Sebaliknya, jika target utamanya adalah menjaga kesehatan tubuh secara keseluruhan, aktivitas fitness sederhana juga bisa memberi manfaat besar. Fitness membantu tubuh tetap aktif dan mendukung kondisi fisik maupun mental.
Melia menegaskan bahwa pilihan antara gym dan fitness bergantung pada kebutuhan tiap individu. Satu orang bisa membutuhkan latihan beban terstruktur, sementara yang lain cukup dengan aktivitas kardio dan latihan kebugaran umum.
Dari sisi peralatan, gym biasanya membutuhkan alat khusus dan teknik penggunaan yang tepat agar aman.
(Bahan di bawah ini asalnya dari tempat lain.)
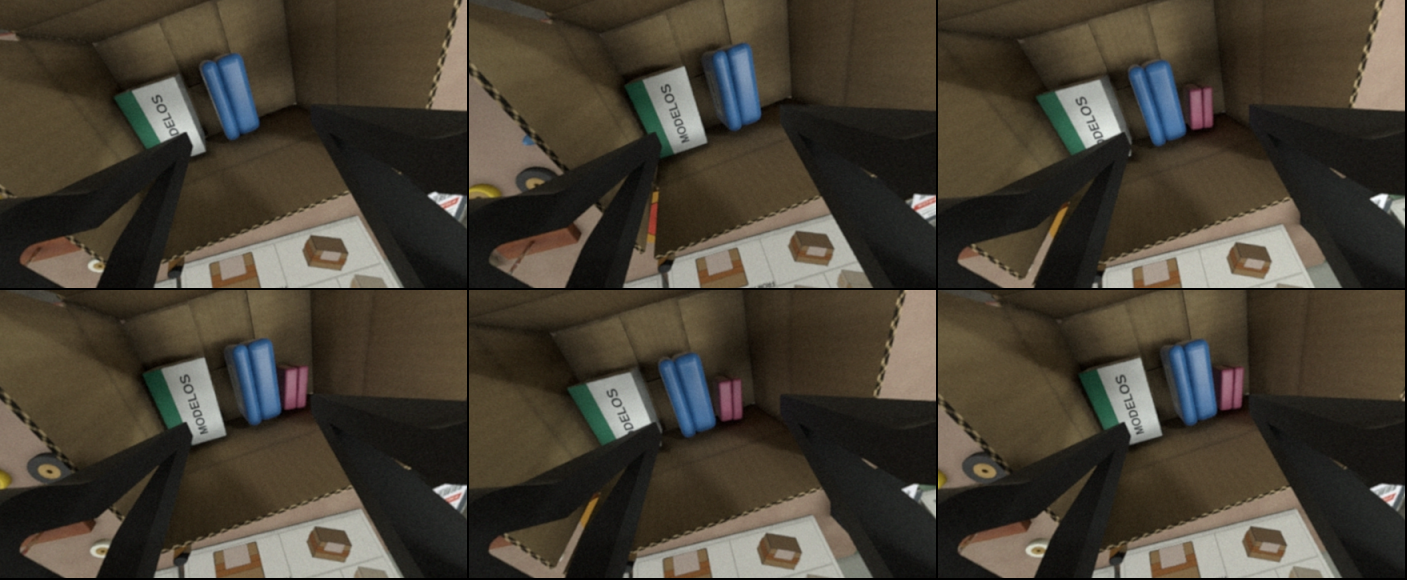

Fitness lebih fleksibel karena alatnya bisa sangat sederhana, misalnya skipping rope untuk jump rope, atau bahkan tanpa alat sama sekali tergantung jenis latihannya.
Bukan hanya olahraga, tetapi juga pola makan dan target realistis
Melia juga mengingatkan bahwa aktivitas kebugaran perlu diimbangi pola makan yang teratur. Tanpa pengaturan makan, upaya latihan kerap tidak sejalan dengan target yang ingin dicapai dan bisa memicu stres.
Ia menilai target juga harus realistis agar proses kebugaran terasa menyenangkan. Contoh target yang lebih masuk akal, menurutnya, adalah perubahan berat badan sekitar 1 kilogram dalam sebulan, baik untuk turun maupun naik, dibanding mematok angka yang terlalu tinggi.
Melia menilai kebiasaan membandingkan progres tubuh dengan influencer lain justru bisa menjadi beban. Pendekatan yang lebih sehat adalah menetapkan tujuan pribadi yang bertahap dan sesuai kondisi tubuh masing-masing.
Pengalaman Melia sendiri menunjukkan bahwa kebugaran bukan hanya soal bentuk tubuh. Di tengah kesibukannya sebagai karyawan swasta di salah satu tempat wisata di Kota Yogyakarta, ia tetap datang ke pusat kebugaran enam kali dalam seminggu untuk membentuk massa otot, mengejar bentuk tubuh tertentu, menjaga kebugaran, sekaligus memperluas relasi.
Karena itu, memahami beda gym dan fitness dapat membantu orang memilih jalur yang paling sesuai sejak awal. Gym adalah tempat dengan fokus kuat pada latihan beban dan massa otot, sedangkan fitness adalah aktivitas yang lebih luas untuk menjaga tubuh tetap sehat, aktif, dan bugar.